Histoire de la marque Ginetta

ginetta

Ginetta est née en Angleterre à la fin des années 1950 autour des quatre frères Walklett, Bob, Douglas, Ivor et Trevers. Partie d’une petite activité familiale d’ingénierie dans le Suffolk, la marque s’est spécialisée dans des voitures de sport légères, simples et étroitement liées à la compétition. Son histoire alterne premiers succès avec les G4 et G15, difficultés liées au déclin du marché des voitures en kit, changements de propriétaires, restructurations financières puis profonde relance après son rachat par Lawrence Tomlinson en 2005. Ginetta s’est depuis affirmée comme un constructeur de voitures de course, tout en conservant une activité routière à très faible volume.
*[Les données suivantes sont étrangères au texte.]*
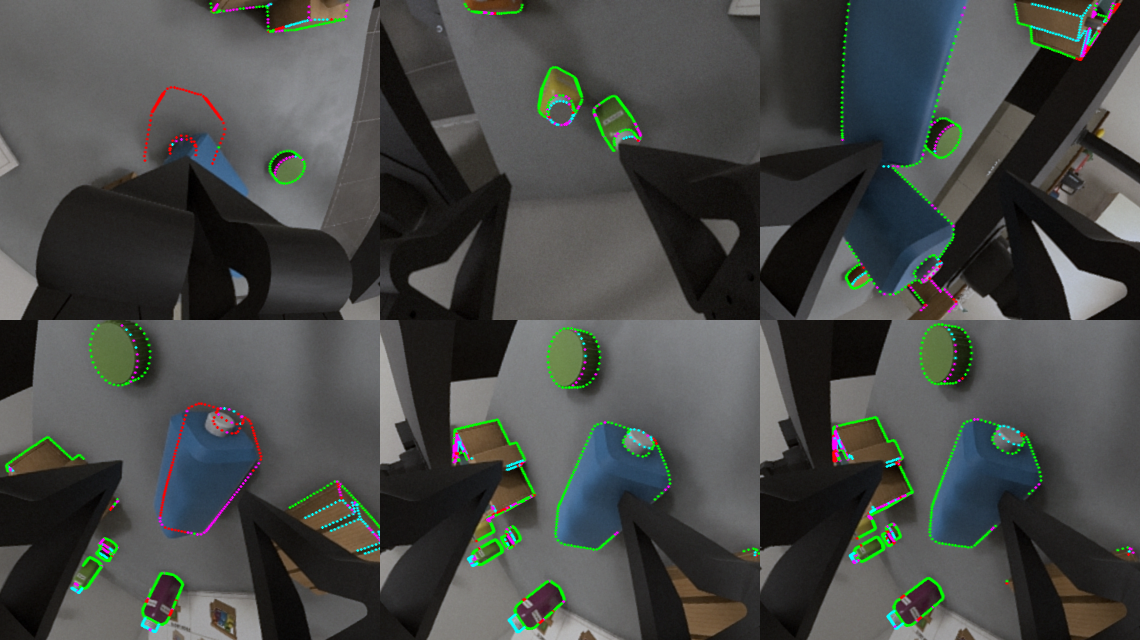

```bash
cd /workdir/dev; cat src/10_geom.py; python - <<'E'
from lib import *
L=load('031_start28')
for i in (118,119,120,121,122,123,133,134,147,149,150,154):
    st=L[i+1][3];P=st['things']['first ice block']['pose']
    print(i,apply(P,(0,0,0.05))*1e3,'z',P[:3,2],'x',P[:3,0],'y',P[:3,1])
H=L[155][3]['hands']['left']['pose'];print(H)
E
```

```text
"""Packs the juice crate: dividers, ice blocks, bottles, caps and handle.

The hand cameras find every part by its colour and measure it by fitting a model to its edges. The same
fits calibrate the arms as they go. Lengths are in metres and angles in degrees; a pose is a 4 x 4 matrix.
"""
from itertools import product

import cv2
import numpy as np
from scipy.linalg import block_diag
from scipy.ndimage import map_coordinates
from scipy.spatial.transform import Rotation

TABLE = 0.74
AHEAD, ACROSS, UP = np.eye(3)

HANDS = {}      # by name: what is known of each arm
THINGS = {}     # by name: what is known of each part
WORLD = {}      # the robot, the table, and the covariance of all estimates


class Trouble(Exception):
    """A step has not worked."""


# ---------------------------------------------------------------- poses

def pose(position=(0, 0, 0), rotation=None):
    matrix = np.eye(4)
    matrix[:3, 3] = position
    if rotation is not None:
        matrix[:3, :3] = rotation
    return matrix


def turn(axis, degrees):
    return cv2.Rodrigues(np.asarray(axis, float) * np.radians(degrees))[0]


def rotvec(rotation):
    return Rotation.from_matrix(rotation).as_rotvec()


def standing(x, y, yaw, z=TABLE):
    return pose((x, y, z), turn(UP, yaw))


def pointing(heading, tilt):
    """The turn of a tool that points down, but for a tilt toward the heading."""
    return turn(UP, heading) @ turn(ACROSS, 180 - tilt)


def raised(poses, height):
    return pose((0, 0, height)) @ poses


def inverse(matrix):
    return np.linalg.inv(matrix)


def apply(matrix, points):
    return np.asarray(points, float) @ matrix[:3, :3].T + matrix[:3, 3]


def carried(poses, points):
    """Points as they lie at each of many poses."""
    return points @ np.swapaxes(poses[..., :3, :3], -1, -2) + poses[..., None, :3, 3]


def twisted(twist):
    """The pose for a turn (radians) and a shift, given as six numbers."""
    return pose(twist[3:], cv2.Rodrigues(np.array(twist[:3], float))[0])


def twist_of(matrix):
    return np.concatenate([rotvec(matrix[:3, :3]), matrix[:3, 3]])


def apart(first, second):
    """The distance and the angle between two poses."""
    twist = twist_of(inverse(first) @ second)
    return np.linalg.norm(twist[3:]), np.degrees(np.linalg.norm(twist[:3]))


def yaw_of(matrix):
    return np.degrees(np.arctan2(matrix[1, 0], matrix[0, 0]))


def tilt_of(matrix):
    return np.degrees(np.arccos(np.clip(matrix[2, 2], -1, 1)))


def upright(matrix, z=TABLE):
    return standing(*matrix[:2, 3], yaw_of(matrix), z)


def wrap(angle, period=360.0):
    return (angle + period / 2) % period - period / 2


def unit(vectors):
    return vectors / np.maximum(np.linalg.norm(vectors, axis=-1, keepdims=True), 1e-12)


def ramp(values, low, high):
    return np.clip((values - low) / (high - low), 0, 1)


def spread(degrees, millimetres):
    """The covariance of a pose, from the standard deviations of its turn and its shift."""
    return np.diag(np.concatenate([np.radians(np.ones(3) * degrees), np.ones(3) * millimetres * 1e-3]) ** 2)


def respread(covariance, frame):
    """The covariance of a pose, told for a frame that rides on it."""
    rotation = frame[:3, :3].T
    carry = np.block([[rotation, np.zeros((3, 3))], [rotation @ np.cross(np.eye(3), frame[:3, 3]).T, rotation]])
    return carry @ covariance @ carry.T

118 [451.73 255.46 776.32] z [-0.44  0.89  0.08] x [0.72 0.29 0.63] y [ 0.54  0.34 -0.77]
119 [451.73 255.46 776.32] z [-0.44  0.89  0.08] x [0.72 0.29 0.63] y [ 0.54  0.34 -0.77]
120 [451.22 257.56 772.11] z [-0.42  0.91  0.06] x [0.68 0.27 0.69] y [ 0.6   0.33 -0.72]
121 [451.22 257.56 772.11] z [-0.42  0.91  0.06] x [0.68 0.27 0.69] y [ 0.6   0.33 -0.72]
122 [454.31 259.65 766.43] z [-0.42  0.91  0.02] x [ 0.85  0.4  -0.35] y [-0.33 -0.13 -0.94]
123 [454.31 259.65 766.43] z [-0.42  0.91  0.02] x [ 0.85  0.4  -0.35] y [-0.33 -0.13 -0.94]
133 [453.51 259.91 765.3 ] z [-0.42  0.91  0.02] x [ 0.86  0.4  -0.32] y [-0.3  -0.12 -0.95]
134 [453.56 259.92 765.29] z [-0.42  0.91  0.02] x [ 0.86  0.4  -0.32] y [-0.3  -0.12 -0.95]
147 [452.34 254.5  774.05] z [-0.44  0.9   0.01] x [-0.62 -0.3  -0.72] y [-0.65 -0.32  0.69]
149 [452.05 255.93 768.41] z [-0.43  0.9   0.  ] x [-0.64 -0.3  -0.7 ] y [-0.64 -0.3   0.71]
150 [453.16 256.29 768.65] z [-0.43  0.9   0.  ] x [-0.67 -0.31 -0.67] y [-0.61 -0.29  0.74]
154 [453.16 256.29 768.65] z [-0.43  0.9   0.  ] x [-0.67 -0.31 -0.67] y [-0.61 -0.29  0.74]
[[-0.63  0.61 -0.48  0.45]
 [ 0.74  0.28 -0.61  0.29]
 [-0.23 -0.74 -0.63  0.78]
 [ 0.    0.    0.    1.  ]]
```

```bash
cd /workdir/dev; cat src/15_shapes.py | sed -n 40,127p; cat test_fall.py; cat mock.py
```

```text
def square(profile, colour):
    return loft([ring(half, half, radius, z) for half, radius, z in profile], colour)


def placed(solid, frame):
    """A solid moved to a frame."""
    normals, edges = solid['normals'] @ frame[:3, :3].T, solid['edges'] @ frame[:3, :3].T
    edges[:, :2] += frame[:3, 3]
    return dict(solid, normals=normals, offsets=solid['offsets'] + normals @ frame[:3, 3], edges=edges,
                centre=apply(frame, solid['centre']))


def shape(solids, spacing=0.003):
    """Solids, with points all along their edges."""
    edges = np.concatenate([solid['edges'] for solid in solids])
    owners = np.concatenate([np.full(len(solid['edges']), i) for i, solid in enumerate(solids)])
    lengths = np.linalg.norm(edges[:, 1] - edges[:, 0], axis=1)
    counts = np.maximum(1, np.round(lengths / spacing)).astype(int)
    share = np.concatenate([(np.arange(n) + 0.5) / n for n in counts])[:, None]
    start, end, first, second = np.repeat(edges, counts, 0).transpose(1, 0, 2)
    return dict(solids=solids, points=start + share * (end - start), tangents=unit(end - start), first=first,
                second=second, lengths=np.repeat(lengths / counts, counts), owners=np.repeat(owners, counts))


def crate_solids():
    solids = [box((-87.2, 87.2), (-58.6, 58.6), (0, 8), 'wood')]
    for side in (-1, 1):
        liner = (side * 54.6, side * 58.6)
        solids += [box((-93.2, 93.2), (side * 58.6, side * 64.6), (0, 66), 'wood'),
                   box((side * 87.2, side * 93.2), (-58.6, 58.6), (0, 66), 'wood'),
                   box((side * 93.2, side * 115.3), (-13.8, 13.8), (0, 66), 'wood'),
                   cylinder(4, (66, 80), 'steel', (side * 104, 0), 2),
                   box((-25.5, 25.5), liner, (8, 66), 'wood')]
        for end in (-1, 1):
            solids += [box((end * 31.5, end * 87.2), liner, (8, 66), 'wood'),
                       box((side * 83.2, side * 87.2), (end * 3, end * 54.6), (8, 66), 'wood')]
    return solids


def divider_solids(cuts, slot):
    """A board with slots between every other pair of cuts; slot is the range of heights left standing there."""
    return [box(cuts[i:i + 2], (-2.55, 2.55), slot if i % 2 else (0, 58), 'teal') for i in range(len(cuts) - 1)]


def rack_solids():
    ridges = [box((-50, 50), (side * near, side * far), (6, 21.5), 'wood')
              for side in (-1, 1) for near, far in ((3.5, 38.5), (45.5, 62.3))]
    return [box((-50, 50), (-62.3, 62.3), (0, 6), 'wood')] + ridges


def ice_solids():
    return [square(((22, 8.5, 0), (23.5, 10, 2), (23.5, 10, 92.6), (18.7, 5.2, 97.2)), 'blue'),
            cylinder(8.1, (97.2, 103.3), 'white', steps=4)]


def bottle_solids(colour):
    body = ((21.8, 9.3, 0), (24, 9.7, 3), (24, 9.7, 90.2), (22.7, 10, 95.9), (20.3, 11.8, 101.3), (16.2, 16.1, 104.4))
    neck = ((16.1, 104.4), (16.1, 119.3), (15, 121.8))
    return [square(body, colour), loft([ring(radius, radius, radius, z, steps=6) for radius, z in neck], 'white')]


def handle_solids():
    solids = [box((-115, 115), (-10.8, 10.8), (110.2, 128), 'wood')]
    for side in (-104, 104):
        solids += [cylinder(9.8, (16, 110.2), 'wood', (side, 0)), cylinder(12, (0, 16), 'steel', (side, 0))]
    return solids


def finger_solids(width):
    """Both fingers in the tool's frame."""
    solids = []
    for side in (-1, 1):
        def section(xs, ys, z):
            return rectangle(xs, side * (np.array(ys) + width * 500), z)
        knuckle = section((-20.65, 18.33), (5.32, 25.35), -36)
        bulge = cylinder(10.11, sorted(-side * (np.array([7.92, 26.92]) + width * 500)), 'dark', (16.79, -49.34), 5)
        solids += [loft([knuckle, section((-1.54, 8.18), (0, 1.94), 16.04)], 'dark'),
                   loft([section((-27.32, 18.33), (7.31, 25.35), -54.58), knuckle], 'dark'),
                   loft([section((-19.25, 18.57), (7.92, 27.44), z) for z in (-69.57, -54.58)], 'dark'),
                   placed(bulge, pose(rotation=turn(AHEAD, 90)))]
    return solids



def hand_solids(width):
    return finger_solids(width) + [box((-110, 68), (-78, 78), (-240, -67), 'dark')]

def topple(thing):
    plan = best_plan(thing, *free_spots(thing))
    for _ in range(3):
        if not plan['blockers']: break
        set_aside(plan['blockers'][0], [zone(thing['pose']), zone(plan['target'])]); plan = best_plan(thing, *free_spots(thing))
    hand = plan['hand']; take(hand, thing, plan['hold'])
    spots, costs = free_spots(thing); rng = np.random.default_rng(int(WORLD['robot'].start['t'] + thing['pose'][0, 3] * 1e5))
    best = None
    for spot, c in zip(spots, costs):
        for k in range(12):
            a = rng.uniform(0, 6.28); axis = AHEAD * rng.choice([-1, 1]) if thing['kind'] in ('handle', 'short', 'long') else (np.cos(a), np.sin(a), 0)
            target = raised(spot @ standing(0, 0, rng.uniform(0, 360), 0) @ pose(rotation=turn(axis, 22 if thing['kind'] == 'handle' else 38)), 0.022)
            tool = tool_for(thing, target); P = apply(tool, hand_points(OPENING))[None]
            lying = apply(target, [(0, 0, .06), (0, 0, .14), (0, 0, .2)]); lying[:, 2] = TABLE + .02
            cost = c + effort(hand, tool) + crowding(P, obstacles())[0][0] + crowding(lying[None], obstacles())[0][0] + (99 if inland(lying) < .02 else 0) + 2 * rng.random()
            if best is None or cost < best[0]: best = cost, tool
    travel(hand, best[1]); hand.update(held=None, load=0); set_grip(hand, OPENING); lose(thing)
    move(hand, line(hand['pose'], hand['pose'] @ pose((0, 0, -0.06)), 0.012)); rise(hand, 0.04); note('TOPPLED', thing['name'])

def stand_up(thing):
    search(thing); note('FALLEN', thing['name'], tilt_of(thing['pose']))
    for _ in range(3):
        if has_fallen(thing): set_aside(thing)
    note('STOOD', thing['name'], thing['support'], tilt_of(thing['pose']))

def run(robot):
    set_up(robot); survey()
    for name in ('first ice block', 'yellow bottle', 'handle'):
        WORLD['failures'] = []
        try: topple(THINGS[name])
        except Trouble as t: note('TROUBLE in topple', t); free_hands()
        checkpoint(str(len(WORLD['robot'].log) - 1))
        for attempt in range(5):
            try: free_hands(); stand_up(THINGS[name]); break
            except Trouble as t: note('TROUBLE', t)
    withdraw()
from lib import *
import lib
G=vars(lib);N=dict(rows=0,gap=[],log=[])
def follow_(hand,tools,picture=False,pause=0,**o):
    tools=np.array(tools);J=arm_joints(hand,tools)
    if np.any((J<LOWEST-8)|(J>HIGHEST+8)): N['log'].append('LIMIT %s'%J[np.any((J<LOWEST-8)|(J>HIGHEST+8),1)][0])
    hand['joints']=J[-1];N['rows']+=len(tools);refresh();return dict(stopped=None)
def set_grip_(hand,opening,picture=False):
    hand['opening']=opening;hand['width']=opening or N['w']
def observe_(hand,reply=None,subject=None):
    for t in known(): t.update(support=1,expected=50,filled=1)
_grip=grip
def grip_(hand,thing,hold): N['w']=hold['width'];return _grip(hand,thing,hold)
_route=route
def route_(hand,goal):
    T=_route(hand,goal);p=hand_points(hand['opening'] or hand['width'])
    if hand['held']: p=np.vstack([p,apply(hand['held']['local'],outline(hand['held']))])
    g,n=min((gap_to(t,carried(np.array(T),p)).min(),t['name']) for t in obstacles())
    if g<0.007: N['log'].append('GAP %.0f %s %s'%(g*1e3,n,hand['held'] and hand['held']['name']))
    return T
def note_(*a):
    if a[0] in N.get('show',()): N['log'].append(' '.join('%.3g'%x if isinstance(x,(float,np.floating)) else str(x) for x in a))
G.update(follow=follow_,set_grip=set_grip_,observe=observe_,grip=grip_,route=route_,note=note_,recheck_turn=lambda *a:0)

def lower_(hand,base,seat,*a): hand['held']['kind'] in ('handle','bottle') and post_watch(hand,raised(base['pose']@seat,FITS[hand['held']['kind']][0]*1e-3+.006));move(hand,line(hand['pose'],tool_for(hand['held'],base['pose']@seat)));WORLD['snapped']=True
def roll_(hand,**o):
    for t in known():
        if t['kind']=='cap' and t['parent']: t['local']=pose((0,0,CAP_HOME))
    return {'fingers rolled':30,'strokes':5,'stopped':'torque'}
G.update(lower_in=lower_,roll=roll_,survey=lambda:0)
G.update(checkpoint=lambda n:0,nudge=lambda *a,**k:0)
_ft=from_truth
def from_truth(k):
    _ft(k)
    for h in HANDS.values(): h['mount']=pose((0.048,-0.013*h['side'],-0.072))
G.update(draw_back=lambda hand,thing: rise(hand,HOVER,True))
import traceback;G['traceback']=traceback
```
1958 : les frères Walklett fondent Ginetta

L’origine de Ginetta se trouve à Woodbridge, dans le Suffolk, où les quatre frères Walklett travaillent dans l’entreprise familiale d’ingénierie tout en cultivant une forte passion pour le sport automobile. Avant même la création officielle de la marque, Ivor Walklett construit une voiture spéciale à partir d’éléments provenant notamment d’une Wolseley Hornet. Cette automobile sera plus tard désignée comme la Ginetta G1, mais elle n’est pas encore un modèle commercial au sens classique.

Le véritable démarrage intervient en 1958 avec la G2, une petite sportive vendue à des amateurs souhaitant disposer d’une voiture légère et abordable, notamment pour la compétition. Ginetta appartient alors pleinement à la culture britannique des « specials » et des kit cars : plutôt que de développer seule chaque composant mécanique, l’entreprise associe un châssis de sa conception à des organes provenant de constructeurs établis.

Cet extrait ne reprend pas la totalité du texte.